ECLI:NL:RBZWB:2025:203

Rechtbank Zeeland-West-Brabant

Datum uitspraak
15 januari 2025
Publicatiedatum
16 januari 2025
Zaaknummer
11044586 \ CV EXPL 24-1843 (E)
Instantie
Rechtbank Zeeland-West-Brabant
Type
Uitspraak
Procedures
  • Bodemzaak
Rechters
  • mr. Rouwen
Vindplaatsen
  • Rechtspraak.nl
AI samenvatting door LexboostAutomatisch gegenereerd

Ontbinding huurovereenkomst en ontruiming woning wegens tekortkoming huurder

In deze bodemzaak heeft de kantonrechter van de Rechtbank Zeeland-West-Brabant op 15 januari 2025 uitspraak gedaan in een geschil tussen Stichting Casade Woonstichting en een huurder. De zaak betreft de vraag of de huurder zijn hoofdverblijf heeft in de gehuurde woning. In een tussenvonnis werd overwogen dat de verhuurder voldoende bewijs had geleverd dat de huurder niet zijn hoofdverblijf in de woning had en deze in gebruik had gegeven aan derden. De huurder kreeg de gelegenheid om bewijs te leveren voor zijn stelling dat hij wel zijn hoofdverblijf in de woning had, maar de ingediende verklaringen waren onvoldoende om zijn standpunt te onderbouwen. De kantonrechter oordeelde dat de huurder tekort was geschoten in zijn verplichtingen uit de huurovereenkomst, wat leidde tot de ontbinding van de huurovereenkomst en de ontruiming van de woning. De huurder werd veroordeeld tot betaling van de huurachterstand en een gebruiksvergoeding voor de periode na de ontbinding van de huurovereenkomst. De kantonrechter oordeelde dat de belangen van de verhuurder zwaarder wogen dan de persoonlijke omstandigheden van de huurder, waardoor de ontbinding en ontruiming gerechtvaardigd waren. De huurder moet de woning binnen veertien dagen na betekening van het vonnis verlaten en de huurachterstand van € 1.957,62 betalen, evenals de proceskosten van € 879,38.

Uitspraak

RECHTBANKZEELAND-WEST-BRABANT
Civiel recht
Kantonrechter
Zittingsplaats Tilburg
Zaaknummer: 11044586 \ CV EXPL 24-1843
Vonnis van 15 januari 2025
in de zaak van
STICHTING CASADE WOONSTICHTING,
te Waalwijk,
eisende partij,
hierna te noemen: Casade,
gemachtigde: Reef Projectmanagement h.o.d.n. REEF geeft raad,
tegen
[huurder],
te [plaats],
gedaagde partij,
hierna te noemen: [huurder],
procederend in persoon.
De zaak in het kort
[huurder] huurt een woning van Casade.
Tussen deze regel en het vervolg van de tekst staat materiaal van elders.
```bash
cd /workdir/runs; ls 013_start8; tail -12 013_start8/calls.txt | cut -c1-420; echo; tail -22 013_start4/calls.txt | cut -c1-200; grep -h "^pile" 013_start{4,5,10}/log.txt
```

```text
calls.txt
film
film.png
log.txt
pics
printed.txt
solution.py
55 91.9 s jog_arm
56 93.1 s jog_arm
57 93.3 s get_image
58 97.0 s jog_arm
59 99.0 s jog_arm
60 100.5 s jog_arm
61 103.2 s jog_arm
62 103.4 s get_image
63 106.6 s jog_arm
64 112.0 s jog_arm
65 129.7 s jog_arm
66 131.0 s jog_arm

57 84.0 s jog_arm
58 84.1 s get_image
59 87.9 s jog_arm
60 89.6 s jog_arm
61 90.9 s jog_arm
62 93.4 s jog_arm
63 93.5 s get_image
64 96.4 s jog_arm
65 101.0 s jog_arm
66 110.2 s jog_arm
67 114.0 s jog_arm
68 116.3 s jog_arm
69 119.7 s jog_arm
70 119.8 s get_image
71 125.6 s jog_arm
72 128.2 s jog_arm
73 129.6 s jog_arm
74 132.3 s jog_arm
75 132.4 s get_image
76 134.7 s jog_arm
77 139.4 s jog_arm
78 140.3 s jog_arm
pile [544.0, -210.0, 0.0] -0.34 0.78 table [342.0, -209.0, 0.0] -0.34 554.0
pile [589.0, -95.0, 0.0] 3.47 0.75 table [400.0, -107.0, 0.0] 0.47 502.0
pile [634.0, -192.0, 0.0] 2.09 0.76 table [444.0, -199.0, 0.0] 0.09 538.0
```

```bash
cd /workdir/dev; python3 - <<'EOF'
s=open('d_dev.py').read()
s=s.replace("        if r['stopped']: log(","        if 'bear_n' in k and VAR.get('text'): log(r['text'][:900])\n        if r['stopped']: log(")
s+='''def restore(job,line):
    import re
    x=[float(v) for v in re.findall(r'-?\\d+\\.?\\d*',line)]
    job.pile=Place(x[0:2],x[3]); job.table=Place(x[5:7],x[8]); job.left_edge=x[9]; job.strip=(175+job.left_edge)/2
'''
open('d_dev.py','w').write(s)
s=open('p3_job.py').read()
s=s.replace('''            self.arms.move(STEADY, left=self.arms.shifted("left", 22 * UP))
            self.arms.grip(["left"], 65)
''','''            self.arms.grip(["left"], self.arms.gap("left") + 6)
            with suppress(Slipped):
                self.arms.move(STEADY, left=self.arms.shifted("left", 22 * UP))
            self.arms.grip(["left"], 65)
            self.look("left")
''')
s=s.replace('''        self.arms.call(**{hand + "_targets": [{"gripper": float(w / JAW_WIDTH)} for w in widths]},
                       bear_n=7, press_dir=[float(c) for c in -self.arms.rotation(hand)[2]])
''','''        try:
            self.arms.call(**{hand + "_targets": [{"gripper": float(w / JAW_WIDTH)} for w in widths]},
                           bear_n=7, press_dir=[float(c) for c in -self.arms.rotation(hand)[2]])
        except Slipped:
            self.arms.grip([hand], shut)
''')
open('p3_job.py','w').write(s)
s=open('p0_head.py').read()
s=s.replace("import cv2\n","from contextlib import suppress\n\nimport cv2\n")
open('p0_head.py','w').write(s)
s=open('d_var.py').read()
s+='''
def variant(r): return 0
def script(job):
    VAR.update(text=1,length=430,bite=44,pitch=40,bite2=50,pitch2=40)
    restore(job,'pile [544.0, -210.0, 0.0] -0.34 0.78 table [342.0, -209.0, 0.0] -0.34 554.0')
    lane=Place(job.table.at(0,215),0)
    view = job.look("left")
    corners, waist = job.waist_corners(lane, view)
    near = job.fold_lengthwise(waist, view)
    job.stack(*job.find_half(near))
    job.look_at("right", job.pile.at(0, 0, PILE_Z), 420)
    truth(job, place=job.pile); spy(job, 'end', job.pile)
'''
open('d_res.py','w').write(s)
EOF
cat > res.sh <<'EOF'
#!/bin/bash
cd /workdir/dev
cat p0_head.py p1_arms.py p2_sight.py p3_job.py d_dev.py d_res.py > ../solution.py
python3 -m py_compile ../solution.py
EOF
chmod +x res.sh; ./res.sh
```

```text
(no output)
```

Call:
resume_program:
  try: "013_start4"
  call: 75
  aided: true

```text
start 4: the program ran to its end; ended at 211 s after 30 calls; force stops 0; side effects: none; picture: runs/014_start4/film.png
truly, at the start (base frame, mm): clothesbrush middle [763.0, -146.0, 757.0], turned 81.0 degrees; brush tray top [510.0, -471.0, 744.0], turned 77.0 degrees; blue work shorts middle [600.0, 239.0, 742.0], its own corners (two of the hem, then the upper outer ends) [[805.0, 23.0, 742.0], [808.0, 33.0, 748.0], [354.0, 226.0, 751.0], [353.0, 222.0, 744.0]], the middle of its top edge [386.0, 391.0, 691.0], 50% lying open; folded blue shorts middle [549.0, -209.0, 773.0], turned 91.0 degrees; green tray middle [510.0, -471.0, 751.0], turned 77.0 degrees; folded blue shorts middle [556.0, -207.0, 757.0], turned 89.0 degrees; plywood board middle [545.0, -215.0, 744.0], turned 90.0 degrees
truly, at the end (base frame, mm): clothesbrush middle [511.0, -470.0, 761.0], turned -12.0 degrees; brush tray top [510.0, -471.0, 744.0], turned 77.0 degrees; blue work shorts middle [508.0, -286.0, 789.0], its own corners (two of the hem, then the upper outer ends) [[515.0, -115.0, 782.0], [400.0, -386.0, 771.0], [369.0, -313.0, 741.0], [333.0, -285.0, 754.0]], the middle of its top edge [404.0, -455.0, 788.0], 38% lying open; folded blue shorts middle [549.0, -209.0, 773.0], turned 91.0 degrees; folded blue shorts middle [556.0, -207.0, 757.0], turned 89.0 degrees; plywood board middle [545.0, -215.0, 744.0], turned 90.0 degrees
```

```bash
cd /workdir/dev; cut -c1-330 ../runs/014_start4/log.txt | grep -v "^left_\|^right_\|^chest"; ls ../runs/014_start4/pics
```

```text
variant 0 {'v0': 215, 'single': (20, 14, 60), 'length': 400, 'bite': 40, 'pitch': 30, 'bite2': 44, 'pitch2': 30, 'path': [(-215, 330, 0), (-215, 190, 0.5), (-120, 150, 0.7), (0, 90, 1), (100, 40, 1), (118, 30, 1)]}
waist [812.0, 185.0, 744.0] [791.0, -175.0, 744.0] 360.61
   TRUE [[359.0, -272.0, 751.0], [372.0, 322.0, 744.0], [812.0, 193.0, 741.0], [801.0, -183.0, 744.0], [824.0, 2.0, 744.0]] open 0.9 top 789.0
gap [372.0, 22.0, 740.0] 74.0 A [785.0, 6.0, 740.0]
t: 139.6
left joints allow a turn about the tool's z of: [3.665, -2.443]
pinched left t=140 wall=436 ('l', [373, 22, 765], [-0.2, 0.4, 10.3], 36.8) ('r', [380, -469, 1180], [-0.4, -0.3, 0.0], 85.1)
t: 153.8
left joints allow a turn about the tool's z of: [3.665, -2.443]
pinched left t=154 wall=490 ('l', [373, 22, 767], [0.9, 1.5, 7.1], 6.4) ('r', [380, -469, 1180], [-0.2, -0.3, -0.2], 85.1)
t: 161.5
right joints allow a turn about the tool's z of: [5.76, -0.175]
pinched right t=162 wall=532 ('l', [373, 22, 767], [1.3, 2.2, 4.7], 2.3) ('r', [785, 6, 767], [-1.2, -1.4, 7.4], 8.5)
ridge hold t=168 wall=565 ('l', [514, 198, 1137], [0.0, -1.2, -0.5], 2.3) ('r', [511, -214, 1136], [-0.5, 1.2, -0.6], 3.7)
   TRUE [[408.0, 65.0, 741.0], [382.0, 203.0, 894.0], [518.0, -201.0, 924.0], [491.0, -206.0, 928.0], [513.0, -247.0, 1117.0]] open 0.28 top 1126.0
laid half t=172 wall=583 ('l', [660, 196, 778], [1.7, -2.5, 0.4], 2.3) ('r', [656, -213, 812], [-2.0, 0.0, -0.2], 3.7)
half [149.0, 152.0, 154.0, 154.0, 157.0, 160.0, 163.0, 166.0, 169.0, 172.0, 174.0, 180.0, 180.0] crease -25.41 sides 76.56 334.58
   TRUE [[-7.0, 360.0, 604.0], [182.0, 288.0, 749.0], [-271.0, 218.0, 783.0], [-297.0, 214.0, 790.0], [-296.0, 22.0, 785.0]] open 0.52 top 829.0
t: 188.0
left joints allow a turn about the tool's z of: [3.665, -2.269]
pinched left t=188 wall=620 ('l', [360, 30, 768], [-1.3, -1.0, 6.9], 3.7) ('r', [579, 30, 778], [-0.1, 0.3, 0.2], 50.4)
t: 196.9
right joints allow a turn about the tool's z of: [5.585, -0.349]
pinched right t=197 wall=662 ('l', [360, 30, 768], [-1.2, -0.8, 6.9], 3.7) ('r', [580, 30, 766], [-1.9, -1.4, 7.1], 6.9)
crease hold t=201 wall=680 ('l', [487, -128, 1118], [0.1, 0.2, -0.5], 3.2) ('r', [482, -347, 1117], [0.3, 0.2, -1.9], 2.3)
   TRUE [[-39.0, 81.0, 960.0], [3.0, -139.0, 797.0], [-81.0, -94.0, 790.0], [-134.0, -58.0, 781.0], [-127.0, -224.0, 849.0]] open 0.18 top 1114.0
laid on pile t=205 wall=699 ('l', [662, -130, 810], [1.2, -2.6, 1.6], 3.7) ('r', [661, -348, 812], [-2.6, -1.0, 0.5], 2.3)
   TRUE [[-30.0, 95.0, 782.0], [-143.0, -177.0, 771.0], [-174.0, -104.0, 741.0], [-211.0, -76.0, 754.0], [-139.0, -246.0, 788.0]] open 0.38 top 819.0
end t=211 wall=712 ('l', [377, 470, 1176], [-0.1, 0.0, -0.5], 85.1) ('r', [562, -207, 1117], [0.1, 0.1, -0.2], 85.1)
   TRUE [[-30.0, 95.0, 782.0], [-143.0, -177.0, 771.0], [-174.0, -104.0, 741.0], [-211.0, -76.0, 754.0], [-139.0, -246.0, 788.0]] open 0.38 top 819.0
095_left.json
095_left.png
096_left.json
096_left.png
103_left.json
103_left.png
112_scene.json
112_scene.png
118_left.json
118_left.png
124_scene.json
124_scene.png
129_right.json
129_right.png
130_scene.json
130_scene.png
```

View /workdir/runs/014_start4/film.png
In het tussenvonnis is overwogen dat Casade in beginsel voldoende gesteld en onderbouwd heeft dat [huurder] niet zijn hoofdverblijf heeft in de woning en dat hij deze in gebruik heeft gegeven aan derden. [huurder] is vervolgens in de gelegenheid gesteld om stukken in te dienen die zijn stelling onderbouwen, namelijk dat hij wel zijn hoofdverblijf heeft in de woning en dat hij daar samenwoont met zijn zoon. [huurder] heeft verklaringen ingediend, maar deze onderbouwen zijn standpunt niet voldoende. [huurder] heeft de stellingen van Casade hiermee onvoldoende gemotiveerd betwist. Dit heeft als gevolg dat vast komt te staan dat [huurder] niet zijn hoofdverblijf heeft in de woning. [huurder] is daardoor tekortgeschoten in zijn verplichtingen uit de huurovereenkomst. Dat rechtvaardigt in dit geval een ontbinding van de huurovereenkomst en ontruiming van de woning. [huurder] zal de woning moeten verlaten. Ook moet hij de huurachterstand betalen.

1.De procedure

1.1.
Het verloop van de procedure blijkt uit:
  • het tussenvonnis van 9 oktober 2024 met de daarin genoemde stukken,
  • de op de rolzitting van 23 oktober 2024 ontvangen producties van [huurder],
  • de op 4 november 2024 ontvangen antwoordakte van Casade,
  • de op 7 januari 2025 ontvangen akte vermeerdering van eis met producties van Casade.
1.2.
Ten slotte is vonnis bepaald.

2.De verdere beoordeling

2.1.
Casade kan op grond van artikel 130 Wetboek van Burgerlijke Rechtsvordering haar eis en gronden schriftelijk bij akte veranderen of vermeerderen. Door haar wijziging van eis en grondslag laat in deze procedure mede te delen, is de kantonrechter van oordeel dat de verandering en vermeerdering in strijd is met de eisen van een goede procesorde. De kantonrechter zal de op 7 januari 2025 ontvangen vermeerdering van eis van Casade dan ook buiten beschouwing laten.
2.2.
Volhard wordt bij hetgeen is overwogen en beslist in het tussenvonnis van 9 oktober 2024.
2.3.
In het tussenvonnis is [huurder] toegelaten om stukken in te dienen die zijn stelling onderbouwen dat hij zijn hoofverblijf heeft in de woning en dat hij de woning niet heeft onderverhuurd of in gebruik heeft gegeven aan derden, maar dat hij daar samenwoont met zijn zoon.
2.4.
[huurder] heeft van deze gelegenheid gebruik gemaakt en heeft op de rolzitting van 23 oktober 2024 stukken ingediend. Op deze stukken heeft Casade gereageerd.
2.5.
Ter onderbouwing van zijn stelling dat hij wel zijn hoofdverblijf heeft in de woning en daar met zijn zoon woont heeft [huurder] 7 getuigenverklaringen overgelegd. De kantonrechter is van oordeel dat [huurder] met deze verklaringen onvoldoende heeft aangetoond dat hij zijn hoofdverblijf heeft in de woning. De kantonrechter legt hierna uit waarom dit onvoldoende is.
De verklaringen zijn niet genoeg
2.6.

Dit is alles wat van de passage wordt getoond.